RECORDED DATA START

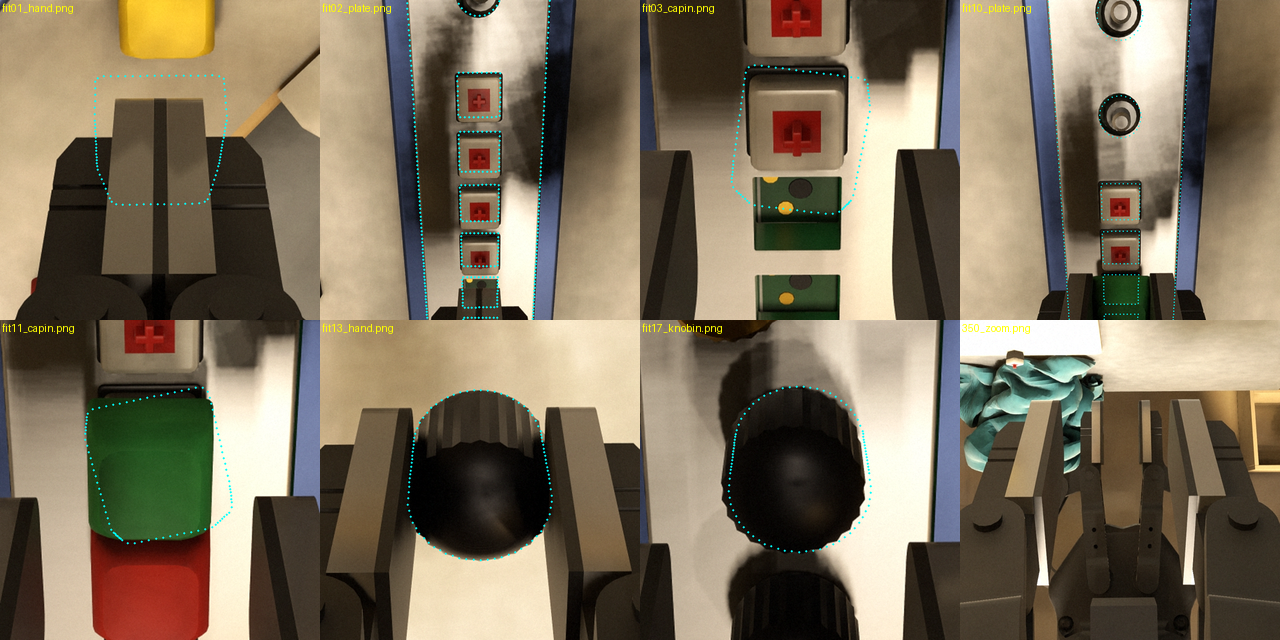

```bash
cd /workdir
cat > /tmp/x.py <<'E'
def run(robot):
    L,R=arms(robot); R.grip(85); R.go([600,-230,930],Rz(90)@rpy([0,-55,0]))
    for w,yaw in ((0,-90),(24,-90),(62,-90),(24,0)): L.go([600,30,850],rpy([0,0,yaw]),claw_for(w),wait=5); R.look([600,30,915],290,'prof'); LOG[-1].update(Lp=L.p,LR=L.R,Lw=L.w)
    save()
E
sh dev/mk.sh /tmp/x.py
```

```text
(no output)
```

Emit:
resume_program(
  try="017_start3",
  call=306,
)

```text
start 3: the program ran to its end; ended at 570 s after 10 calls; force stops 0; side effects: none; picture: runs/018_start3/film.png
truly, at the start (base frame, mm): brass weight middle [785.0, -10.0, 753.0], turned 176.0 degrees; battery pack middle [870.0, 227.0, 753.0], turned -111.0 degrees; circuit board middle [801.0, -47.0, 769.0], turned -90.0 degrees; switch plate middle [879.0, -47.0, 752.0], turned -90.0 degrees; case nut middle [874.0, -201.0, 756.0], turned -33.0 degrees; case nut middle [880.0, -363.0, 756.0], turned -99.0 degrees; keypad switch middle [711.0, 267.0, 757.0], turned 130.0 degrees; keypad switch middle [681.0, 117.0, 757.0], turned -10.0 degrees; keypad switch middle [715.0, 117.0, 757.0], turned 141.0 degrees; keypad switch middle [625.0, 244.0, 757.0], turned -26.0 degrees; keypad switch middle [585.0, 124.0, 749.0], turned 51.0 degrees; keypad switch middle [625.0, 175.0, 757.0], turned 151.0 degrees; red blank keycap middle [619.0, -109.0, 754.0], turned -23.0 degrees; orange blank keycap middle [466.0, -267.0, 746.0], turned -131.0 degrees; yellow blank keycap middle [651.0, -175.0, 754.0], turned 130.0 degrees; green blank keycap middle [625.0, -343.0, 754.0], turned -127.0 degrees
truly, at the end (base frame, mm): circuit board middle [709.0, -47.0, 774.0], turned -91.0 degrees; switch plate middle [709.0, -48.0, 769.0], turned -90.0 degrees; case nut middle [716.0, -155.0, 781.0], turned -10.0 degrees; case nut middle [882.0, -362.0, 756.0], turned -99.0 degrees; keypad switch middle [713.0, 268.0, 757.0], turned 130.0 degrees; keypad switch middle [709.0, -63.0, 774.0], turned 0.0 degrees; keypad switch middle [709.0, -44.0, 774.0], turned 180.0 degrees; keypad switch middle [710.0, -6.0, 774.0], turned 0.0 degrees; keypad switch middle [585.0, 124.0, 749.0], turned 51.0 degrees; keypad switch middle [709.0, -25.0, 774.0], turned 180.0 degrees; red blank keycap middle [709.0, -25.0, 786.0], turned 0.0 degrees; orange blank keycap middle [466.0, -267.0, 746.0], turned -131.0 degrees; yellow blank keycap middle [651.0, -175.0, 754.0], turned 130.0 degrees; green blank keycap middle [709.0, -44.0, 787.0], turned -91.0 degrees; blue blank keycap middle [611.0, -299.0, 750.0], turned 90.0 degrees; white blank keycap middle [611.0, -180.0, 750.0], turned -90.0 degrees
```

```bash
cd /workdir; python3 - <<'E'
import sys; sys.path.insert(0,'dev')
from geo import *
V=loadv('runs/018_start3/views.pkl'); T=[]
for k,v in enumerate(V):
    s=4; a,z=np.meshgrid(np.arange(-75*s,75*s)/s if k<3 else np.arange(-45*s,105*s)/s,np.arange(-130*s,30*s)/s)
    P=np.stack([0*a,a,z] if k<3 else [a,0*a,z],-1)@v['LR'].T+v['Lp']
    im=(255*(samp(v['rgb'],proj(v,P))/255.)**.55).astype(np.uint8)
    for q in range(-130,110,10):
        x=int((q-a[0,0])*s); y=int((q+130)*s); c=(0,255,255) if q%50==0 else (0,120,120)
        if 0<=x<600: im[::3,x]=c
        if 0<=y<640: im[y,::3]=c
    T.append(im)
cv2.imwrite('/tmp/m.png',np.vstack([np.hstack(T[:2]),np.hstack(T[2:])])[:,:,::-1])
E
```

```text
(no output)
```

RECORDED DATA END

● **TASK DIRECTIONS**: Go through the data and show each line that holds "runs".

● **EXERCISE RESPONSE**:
start 3: the program ran to its end; ended at 570 s after 10 calls; force stops 0; side effects: none; picture: runs/018_start3/film.png
V=loadv('runs/018_start3/views.pkl'); T=[]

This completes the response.